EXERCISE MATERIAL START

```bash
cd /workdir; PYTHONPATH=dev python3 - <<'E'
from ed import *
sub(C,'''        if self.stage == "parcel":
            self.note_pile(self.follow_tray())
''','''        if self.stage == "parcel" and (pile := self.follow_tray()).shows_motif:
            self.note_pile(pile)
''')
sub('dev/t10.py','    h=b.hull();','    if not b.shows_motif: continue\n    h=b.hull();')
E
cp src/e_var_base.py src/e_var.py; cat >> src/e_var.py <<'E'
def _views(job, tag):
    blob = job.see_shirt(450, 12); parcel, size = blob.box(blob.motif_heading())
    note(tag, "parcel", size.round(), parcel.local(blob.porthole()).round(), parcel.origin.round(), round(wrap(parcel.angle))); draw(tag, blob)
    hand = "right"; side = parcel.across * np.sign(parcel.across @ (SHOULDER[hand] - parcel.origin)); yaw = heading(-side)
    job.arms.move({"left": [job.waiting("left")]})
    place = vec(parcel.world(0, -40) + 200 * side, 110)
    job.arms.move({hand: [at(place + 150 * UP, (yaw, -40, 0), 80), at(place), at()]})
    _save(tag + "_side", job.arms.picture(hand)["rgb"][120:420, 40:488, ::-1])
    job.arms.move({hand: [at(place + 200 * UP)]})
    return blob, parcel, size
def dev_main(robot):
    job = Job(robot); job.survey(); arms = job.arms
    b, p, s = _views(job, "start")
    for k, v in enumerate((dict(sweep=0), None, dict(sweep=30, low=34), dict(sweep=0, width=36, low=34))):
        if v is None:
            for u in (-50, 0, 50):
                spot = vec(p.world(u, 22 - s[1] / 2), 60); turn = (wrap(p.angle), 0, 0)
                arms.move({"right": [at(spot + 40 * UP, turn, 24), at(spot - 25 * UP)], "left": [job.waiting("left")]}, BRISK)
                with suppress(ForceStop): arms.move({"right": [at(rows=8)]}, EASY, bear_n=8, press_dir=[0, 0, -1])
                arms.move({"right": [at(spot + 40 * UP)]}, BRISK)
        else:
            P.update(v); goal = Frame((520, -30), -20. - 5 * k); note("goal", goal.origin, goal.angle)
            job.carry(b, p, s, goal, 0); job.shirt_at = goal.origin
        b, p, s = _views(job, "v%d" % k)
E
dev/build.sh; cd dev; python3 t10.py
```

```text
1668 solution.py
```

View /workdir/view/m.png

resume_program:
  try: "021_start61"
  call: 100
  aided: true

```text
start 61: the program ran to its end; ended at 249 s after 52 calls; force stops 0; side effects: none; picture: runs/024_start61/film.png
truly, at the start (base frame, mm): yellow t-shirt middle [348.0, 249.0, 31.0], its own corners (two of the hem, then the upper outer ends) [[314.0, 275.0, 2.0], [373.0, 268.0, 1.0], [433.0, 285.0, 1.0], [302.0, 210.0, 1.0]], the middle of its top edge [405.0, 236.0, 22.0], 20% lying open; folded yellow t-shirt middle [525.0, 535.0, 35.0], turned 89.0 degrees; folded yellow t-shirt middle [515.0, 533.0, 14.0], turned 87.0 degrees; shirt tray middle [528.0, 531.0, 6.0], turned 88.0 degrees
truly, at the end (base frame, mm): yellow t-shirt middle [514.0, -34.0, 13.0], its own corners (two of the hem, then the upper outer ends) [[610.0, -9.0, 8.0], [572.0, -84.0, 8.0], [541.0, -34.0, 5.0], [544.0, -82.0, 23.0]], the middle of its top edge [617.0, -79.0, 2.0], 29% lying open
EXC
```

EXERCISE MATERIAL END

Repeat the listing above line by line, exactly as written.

```bash
cd /workdir; PYTHONPATH=dev python3 - <<'E'
from ed import *
sub(C,'''        if self.stage == "parcel":
            self.note_pile(self.follow_tray())
''','''        if self.stage == "parcel" and (pile := self.follow_tray()).shows_motif:
            self.note_pile(pile)
''')
sub('dev/t10.py','    h=b.hull();','    if not b.shows_motif: continue\n    h=b.hull();')
E
cp src/e_var_base.py src/e_var.py; cat >> src/e_var.py <<'E'
def _views(job, tag):
    blob = job.see_shirt(450, 12); parcel, size = blob.box(blob.motif_heading())
    note(tag, "parcel", size.round(), parcel.local(blob.porthole()).round(), parcel.origin.round(), round(wrap(parcel.angle))); draw(tag, blob)
    hand = "right"; side = parcel.across * np.sign(parcel.across @ (SHOULDER[hand] - parcel.origin)); yaw = heading(-side)
    job.arms.move({"left": [job.waiting("left")]})
    place = vec(parcel.world(0, -40) + 200 * side, 110)
    job.arms.move({hand: [at(place + 150 * UP, (yaw, -40, 0), 80), at(place), at()]})
    _save(tag + "_side", job.arms.picture(hand)["rgb"][120:420, 40:488, ::-1])
    job.arms.move({hand: [at(place + 200 * UP)]})
    return blob, parcel, size
def dev_main(robot):
    job = Job(robot); job.survey(); arms = job.arms
    b, p, s = _views(job, "start")
    for k, v in enumerate((dict(sweep=0), None, dict(sweep=30, low=34), dict(sweep=0, width=36, low=34))):
        if v is None:
            for u in (-50, 0, 50):
                spot = vec(p.world(u, 22 - s[1] / 2), 60); turn = (wrap(p.angle), 0, 0)
                arms.move({"right": [at(spot + 40 * UP, turn, 24), at(spot - 25 * UP)], "left": [job.waiting("left")]}, BRISK)
                with suppress(ForceStop): arms.move({"right": [at(rows=8)]}, EASY, bear_n=8, press_dir=[0, 0, -1])
                arms.move({"right": [at(spot + 40 * UP)]}, BRISK)
        else:
            P.update(v); goal = Frame((520, -30), -20. - 5 * k); note("goal", goal.origin, goal.angle)
            job.carry(b, p, s, goal, 0); job.shirt_at = goal.origin
        b, p, s = _views(job, "v%d" % k)
E
dev/build.sh; cd dev; python3 t10.py
```

```text
1668 solution.py
```

View /workdir/view/m.png

resume_program:
  try: "021_start61"
  call: 100
  aided: true

```text
start 61: the program ran to its end; ended at 249 s after 52 calls; force stops 0; side effects: none; picture: runs/024_start61/film.png
truly, at the start (base frame, mm): yellow t-shirt middle [348.0, 249.0, 31.0], its own corners (two of the hem, then the upper outer ends) [[314.0, 275.0, 2.0], [373.0, 268.0, 1.0], [433.0, 285.0, 1.0], [302.0, 210.0, 1.0]], the middle of its top edge [405.0, 236.0, 22.0], 20% lying open; folded yellow t-shirt middle [525.0, 535.0, 35.0], turned 89.0 degrees; folded yellow t-shirt middle [515.0, 533.0, 14.0], turned 87.0 degrees; shirt tray middle [528.0, 531.0, 6.0], turned 88.0 degrees
truly, at the end (base frame, mm): yellow t-shirt middle [514.0, -34.0, 13.0], its own corners (two of the hem, then the upper outer ends) [[610.0, -9.0, 8.0], [572.0, -84.0, 8.0], [541.0, -34.0, 5.0], [544.0, -82.0, 23.0]], the middle of its top edge [617.0, -79.0, 2.0], 29% lying open
EXC
```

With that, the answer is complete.